Reform advocates argue that improving procedures alone will not be enough; rebuilding trust, protecting whistleblowers and embedding a culture where staff can speak openly without fear are essential to delivering lasting change across the health service.
One bereaved mother, who has campaigned for years after losing her child due to a preventable error, described the interim report as “painful but necessary” a stark reminder of lives shattered by failures that went unchallenged for too long.
And yet, even as the interim report lays bare these issues, it acknowledges the commitment of many healthcare staff who are dedicated to providing safe and compassionate care despite overwhelming pressures.
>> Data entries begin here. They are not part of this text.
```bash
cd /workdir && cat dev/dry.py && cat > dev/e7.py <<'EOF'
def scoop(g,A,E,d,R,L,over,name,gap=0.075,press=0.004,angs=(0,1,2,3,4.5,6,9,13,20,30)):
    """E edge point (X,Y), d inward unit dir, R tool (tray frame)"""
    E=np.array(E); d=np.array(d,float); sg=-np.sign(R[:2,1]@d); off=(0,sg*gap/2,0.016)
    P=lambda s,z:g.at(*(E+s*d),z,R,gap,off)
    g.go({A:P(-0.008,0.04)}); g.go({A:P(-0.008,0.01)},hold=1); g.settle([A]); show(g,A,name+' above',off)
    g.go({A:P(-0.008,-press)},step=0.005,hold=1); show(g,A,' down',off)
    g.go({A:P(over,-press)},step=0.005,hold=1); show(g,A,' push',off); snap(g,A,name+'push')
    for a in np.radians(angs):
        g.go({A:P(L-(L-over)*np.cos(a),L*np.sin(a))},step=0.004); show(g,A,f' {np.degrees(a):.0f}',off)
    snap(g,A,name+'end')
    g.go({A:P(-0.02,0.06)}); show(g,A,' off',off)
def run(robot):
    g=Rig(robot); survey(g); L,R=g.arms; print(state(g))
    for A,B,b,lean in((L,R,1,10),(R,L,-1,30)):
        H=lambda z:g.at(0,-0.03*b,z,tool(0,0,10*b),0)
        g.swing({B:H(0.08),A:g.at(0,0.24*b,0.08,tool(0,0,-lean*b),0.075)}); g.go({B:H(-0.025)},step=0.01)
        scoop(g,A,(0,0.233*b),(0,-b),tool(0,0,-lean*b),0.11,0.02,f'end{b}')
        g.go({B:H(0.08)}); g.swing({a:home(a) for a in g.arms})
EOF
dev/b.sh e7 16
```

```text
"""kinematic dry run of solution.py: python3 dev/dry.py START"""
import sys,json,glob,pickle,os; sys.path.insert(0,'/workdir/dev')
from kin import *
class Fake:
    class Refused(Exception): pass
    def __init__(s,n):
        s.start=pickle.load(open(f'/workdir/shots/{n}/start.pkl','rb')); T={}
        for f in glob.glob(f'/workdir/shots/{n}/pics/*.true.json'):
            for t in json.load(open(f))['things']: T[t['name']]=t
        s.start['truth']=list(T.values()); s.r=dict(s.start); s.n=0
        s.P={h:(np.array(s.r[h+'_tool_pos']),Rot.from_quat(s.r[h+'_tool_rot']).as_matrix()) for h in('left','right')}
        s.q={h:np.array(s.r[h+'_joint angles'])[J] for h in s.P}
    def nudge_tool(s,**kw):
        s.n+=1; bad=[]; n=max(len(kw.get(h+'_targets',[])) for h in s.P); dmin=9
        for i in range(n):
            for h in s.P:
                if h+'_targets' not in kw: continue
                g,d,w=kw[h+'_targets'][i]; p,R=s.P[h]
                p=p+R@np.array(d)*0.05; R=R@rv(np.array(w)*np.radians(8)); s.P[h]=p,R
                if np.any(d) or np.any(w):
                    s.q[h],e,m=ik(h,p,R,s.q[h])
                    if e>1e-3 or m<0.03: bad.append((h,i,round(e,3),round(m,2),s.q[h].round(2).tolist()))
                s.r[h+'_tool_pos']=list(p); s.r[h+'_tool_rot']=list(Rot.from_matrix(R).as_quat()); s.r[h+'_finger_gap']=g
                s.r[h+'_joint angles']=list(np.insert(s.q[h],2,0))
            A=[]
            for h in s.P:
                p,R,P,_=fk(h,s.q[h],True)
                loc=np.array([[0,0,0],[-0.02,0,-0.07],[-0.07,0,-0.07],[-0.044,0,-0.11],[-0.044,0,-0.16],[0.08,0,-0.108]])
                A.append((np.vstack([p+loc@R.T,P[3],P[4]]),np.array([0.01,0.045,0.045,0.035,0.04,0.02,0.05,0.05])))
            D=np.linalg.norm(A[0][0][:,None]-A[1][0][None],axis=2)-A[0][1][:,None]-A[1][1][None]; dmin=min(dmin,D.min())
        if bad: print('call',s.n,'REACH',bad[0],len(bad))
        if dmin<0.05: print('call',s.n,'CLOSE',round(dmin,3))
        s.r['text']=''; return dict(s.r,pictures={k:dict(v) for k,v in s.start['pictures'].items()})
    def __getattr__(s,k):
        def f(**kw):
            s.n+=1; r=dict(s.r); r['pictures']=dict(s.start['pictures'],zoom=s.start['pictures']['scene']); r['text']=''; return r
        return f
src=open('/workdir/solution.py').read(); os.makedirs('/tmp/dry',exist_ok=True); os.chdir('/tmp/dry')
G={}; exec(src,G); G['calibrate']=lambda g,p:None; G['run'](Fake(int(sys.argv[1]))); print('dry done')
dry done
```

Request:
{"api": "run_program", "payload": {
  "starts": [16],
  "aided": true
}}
Many midwives, doctors and support workers spoke to investigators about their frustrations with staffing shortages, lack of training opportunities and environments that make it difficult to raise concerns or implement safety improvements.
Striking a balance between support for frontline staff and accountability for systemic failings will be a central challenge for policymakers. The government, NHS England and professional bodies face mounting pressure to ensure that recommendations from this investigation are not simply published and forgotten, as so many previous reviews have been.
Families and campaigners want to see legislation, regular oversight andenforced safety standards, not just goodwill or voluntary commitments from trusts.
The broader context for this report includes years of wider NHS safety concerns highlighted by patients, MPs and oversight bodies. Recent scrutiny from parliamentary committees has criticised the slow pace of safety reforms across the health service, urging stronger action after decades of warnings about clinical errors that continue to harm patients.